The issuer (seller) agrees to pay periodic payments to the holder (buyer) in the form of coupons/interest, and repays the principal amount at the maturity date (balloon/bullet payment).
Bonds are usually issued in increments of $1,000 by default.
Define the face value
The amount of money received by the investor when the bond matures.
Used to calculate the coupon (interest) payments and the market price of the bond.
Define the coupon rate
The percentage of interest the investor will receive each year.
Used with the face value to calculate the coupon (interest) payment.
Define the yield to maturity
The annual return earned by an investor if the bond is purchased and held until maturity.
The discount rate used to determine the price of the bond.
Define the current yield
The one-year expected return on a bond purchased today
Only considers the coupon payments, not the change in value of the bond.
Define the bond price
Price that an investor will pay to purchase a bond.
Present value of all future coupon payments and the face value.
What is a cash price?
Cash price is the actual amount a buyer will pay a seller for a bond.
• Cash price includes accrued interest (accumulated interest since previous payment was
made).
o When counting days, do not include the previous coupon payment date.
Define Interest rate risk
Risk related to the relationship between bond prices and interest rates.

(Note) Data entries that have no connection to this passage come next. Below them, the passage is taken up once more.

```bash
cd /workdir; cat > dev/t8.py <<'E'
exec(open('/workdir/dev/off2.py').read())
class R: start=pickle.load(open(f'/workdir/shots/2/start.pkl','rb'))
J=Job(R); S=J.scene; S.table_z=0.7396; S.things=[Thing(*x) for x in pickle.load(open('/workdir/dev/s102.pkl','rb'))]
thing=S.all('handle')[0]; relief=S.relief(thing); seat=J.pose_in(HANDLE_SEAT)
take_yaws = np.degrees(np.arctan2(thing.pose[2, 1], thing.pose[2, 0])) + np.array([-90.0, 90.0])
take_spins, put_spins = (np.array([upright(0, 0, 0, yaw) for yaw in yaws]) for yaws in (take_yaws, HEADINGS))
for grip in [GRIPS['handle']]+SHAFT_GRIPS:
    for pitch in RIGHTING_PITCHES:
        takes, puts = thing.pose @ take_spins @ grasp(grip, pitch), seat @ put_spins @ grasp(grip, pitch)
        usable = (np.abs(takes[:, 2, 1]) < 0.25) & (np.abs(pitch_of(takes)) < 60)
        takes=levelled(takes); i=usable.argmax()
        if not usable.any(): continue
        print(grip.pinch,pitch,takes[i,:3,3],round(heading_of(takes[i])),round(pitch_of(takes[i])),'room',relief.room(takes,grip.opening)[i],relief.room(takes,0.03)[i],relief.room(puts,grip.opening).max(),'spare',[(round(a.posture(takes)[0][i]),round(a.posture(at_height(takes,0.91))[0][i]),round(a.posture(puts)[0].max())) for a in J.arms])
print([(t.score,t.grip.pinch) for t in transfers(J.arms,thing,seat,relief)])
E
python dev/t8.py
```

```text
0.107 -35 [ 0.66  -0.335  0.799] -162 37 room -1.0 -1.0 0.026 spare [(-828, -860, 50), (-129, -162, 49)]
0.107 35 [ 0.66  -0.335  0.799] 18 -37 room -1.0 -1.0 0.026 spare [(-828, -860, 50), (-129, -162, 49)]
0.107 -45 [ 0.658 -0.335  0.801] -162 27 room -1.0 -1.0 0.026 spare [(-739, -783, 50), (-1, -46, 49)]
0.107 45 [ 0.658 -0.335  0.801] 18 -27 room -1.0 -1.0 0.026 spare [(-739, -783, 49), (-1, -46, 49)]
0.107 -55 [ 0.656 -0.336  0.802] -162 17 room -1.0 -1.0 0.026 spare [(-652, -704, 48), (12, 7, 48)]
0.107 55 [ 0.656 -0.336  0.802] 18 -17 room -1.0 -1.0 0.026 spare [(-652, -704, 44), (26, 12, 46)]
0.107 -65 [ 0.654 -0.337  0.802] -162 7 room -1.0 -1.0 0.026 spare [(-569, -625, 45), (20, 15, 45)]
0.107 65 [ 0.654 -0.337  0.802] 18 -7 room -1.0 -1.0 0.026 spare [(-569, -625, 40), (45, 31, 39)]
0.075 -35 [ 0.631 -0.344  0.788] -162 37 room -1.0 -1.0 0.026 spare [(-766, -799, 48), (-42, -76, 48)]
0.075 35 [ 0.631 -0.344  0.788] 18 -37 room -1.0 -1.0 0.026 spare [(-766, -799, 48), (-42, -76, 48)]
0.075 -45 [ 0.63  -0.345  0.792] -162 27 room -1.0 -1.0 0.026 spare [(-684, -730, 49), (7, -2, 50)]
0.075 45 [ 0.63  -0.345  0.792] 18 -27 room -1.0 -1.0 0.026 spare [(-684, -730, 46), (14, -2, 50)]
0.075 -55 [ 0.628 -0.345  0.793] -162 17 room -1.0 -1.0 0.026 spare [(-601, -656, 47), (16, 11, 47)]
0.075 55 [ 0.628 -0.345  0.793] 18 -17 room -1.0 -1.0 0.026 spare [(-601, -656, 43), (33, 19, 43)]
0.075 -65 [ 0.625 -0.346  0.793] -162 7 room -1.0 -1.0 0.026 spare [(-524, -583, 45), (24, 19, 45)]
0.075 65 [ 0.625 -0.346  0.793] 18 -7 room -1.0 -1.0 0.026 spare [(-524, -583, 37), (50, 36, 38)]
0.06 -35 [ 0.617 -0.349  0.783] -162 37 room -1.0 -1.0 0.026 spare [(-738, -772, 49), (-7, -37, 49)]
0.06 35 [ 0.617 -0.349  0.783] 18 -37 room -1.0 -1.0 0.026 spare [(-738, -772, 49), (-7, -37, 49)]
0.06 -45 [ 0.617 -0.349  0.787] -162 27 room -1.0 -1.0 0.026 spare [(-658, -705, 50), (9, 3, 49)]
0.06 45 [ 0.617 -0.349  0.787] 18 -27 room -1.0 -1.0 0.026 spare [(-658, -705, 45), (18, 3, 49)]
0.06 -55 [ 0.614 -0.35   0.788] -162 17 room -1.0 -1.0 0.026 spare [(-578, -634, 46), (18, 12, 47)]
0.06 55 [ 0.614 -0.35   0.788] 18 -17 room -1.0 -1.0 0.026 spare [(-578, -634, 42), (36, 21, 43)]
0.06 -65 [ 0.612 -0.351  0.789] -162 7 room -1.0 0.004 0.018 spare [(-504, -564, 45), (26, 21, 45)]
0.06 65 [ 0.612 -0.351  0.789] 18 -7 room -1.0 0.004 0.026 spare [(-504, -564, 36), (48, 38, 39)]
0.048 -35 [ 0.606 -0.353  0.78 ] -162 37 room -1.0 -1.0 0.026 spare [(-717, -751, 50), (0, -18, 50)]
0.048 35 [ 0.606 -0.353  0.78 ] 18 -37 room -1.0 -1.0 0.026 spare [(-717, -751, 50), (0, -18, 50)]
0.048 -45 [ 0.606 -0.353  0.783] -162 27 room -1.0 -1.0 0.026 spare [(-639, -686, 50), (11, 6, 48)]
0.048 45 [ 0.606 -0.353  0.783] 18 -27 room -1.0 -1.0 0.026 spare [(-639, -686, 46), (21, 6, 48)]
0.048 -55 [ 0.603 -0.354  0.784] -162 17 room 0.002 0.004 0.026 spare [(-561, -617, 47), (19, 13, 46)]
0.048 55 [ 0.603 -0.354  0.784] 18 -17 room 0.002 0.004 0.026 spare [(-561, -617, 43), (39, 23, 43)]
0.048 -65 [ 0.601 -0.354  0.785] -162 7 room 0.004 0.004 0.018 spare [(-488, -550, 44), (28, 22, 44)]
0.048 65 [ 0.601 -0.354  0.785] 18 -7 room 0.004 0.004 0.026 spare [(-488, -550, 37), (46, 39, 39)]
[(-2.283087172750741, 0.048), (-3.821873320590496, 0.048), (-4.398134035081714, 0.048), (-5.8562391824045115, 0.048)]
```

• Bond prices will decrease if interest rates increase.
• The price of a bond that is more sensitive will change by a larger percentage than a
bond that is less sensitive.
• The price of a bond is more sensitive when rates are decreasing than when they are
increasing.
What is a nominal return?
The rate of returned earned during the holding period based on the inflows and outflows in nominal terms (numeric).
What is the real return?
The nominal return adjusted for inflation.
What is a zero-coupon bond (pure-discount bond)?
Bond that does not pay periodic coupons and only returns the face value at maturity.
• Always issued at a significant discount to par.
• Typically compounds interest semi-annually.
• Each year the present value increases to approach the face value, this is called
implicit (or imputed) interest.
What are callable bonds?
bonds that give the issuer the right to call back the bond before maturity at a predetermined price.
• Callable bonds are generally cheaper than other bonds because they are more risky for the investor.
What are retractable bonds?
bonds that give the holder the right to sell the bond back to the issuer before maturity at a predetermined price.
What are extendible bonds?
bonds that give the holder the right to extend the bond’s maturity date.
What are convertible bonds?
bonds that give the holder the right to convert the bonds into common shares at a predetermined conversion price.